2 solo hero books (cap and devil)
1 spy book (cap)
2 vaugely X-themed books (c/d and exiles)
3 vaugely Avengers-Themed books (Cap((occasionely)), Thunderbolts, and YA)
1 EVENT!!! book (Nova)
mallet: Yeah, Exiles, X-Factor, Spider-Girl, Punisher, those are the titles that make me believe that Marvel will get the rest of their stuff turned around and up to that level.
It really seems like most of the big stuff is what's screwed up: Spider-Man, The Avengers, X-Men, no Thor, Hulk in space, etc.
I don't know if that means something, but it feels like it should.

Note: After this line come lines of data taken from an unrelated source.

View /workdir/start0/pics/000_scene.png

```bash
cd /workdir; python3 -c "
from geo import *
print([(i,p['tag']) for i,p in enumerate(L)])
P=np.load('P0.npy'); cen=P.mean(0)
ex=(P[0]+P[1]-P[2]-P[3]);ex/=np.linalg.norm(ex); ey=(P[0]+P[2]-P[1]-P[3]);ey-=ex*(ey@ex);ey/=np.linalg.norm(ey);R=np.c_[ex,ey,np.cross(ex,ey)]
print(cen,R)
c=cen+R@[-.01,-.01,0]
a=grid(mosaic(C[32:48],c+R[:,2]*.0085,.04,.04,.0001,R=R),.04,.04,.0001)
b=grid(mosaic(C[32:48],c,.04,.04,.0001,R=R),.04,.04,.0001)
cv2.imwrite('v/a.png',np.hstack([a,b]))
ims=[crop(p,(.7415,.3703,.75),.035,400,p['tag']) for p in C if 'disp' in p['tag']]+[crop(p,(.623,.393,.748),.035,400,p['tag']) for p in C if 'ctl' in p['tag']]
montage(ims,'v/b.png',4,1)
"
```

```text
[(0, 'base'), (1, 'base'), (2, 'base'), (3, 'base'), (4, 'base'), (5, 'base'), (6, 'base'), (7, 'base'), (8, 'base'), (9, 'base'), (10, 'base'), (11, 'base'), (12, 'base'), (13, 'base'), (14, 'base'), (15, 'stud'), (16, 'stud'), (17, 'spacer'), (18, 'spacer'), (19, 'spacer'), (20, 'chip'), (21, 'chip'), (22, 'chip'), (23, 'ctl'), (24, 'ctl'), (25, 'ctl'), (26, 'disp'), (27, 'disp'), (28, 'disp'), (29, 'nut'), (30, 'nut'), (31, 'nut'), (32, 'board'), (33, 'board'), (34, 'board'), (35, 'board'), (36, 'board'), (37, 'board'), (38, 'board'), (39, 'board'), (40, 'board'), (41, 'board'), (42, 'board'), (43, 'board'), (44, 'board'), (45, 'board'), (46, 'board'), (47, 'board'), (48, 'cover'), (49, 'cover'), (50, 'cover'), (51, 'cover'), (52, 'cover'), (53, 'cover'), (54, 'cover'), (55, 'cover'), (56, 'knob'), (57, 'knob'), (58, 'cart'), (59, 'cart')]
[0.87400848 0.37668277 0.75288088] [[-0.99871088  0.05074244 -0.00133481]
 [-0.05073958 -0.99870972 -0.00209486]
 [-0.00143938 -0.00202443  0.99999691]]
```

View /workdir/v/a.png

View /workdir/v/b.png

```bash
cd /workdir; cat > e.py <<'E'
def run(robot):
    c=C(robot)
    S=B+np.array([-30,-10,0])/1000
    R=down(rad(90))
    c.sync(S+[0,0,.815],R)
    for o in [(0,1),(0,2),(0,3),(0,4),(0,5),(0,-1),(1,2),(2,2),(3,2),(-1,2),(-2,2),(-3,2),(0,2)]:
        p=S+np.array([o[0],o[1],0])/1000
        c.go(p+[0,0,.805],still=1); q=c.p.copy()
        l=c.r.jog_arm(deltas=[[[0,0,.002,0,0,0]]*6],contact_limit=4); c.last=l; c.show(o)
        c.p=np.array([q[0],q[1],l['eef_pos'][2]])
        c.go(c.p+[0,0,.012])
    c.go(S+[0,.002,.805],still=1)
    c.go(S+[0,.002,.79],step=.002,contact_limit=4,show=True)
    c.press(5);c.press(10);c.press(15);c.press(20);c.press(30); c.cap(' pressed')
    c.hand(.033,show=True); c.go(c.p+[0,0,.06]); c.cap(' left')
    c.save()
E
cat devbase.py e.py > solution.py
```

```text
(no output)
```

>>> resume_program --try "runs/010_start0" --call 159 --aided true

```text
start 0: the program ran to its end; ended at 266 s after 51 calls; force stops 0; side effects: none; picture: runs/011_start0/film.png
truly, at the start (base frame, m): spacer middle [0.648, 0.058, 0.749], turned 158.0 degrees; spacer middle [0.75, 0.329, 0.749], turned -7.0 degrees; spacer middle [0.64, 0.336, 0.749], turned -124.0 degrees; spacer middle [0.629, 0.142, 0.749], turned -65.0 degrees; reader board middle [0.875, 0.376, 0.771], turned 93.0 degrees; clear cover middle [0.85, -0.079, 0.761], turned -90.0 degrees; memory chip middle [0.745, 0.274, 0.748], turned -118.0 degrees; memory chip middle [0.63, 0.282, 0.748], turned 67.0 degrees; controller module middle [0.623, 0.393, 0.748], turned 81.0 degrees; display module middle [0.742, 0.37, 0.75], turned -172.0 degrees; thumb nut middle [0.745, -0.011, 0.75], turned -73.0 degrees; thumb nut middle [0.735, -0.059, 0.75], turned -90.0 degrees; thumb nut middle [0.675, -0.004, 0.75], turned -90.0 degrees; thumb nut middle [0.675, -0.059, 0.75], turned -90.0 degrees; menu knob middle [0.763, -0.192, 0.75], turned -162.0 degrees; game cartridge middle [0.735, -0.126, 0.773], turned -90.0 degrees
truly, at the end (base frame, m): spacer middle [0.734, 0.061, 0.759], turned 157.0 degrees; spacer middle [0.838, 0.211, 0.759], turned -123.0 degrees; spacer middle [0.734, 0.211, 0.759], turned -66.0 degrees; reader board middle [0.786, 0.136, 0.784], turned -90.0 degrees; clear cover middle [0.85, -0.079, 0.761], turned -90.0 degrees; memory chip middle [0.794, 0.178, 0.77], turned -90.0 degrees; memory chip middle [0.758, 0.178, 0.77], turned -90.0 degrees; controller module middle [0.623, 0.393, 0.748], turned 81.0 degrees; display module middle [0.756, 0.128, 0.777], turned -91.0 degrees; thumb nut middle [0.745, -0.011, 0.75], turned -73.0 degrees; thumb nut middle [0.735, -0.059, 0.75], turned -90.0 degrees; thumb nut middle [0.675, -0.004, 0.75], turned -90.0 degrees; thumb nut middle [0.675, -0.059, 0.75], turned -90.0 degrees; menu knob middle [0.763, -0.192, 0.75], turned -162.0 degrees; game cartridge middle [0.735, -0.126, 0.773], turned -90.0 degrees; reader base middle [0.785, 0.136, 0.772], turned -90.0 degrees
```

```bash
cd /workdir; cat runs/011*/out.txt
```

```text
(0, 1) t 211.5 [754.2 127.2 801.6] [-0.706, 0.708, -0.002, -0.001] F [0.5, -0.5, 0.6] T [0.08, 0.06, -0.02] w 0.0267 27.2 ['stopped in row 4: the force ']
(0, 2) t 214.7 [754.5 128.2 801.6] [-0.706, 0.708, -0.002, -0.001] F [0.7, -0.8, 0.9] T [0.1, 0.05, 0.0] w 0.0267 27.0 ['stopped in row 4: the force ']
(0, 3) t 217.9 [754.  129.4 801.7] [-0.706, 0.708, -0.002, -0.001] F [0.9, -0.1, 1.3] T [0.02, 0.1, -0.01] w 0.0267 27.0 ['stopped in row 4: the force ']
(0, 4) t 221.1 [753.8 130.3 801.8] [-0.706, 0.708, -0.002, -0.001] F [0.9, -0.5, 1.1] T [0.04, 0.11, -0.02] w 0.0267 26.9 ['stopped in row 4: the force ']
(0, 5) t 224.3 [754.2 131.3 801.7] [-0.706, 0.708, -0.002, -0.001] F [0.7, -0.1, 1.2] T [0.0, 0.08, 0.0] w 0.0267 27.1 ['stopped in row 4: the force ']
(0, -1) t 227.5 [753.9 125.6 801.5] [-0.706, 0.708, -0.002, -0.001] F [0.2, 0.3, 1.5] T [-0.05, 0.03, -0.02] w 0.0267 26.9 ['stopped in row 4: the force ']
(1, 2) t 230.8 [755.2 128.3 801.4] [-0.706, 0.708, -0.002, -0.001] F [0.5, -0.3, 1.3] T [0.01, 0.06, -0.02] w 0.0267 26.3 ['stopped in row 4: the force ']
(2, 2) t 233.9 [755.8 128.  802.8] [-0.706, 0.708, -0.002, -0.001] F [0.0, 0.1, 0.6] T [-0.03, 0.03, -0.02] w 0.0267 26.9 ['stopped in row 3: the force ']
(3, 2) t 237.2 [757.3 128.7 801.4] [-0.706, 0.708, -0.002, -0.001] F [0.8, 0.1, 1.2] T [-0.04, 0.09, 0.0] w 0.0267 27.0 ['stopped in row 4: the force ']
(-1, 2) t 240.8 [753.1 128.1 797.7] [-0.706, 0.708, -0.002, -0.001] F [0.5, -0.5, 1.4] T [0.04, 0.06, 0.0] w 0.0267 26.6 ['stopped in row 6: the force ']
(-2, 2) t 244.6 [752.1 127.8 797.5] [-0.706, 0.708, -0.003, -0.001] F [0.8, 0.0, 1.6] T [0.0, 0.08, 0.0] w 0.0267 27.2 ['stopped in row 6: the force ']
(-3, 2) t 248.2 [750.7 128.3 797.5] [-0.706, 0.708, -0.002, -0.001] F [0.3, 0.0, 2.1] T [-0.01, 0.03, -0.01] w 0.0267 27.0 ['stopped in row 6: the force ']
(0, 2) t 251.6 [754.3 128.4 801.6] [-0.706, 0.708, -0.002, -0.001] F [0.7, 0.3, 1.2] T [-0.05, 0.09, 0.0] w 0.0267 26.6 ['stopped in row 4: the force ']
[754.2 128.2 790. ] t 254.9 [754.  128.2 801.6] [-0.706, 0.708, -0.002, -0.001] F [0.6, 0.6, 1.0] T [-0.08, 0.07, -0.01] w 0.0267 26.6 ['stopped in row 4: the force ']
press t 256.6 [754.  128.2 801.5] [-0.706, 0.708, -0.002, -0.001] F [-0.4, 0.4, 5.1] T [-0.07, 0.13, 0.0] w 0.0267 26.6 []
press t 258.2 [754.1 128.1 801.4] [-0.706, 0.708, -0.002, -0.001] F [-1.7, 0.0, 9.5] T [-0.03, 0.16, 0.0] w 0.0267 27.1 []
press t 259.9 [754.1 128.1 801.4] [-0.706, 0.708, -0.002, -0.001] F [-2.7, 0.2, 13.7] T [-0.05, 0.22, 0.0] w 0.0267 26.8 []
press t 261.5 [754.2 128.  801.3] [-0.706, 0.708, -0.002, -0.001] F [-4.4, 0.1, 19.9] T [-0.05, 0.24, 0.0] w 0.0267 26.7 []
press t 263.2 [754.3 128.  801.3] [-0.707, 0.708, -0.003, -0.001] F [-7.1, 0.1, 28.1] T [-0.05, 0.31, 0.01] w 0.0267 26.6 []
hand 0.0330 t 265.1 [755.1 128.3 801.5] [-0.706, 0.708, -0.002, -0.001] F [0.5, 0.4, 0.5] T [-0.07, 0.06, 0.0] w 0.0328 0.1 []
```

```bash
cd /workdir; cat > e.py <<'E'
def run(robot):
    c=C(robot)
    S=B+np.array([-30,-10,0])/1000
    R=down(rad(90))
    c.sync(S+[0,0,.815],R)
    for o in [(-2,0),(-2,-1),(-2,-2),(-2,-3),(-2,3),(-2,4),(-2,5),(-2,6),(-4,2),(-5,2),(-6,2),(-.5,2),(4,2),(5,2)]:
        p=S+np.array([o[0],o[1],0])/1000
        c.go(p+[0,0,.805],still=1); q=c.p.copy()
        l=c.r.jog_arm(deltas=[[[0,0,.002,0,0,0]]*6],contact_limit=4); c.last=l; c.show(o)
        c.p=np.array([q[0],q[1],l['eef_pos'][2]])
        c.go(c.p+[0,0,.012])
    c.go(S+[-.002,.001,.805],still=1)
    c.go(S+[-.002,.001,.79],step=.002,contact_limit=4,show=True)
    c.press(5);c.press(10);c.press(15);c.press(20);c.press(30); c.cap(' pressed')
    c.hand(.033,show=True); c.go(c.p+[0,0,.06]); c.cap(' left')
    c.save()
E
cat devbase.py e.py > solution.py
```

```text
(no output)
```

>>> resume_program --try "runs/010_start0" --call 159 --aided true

I wrote my last comment while under the spell of a migraine, and it seemed a bit...well, what's the nice way to put it ... redundant.
Anyway, let's try again!
There's nothing wrong in buying Marvel if you still enjoy it. My problem was that old favorites like Spider-Man and FF were practically unreadable while also-rans like Darkhawk were slated to be "re-imagined" by Alan Moore.
(Just kidding, but you get my gist...)
It's almost like the company is afraid to buck trends with their icons, so the creativity is left to books few will notice.
Not exactly the House of Ideas I grew up with.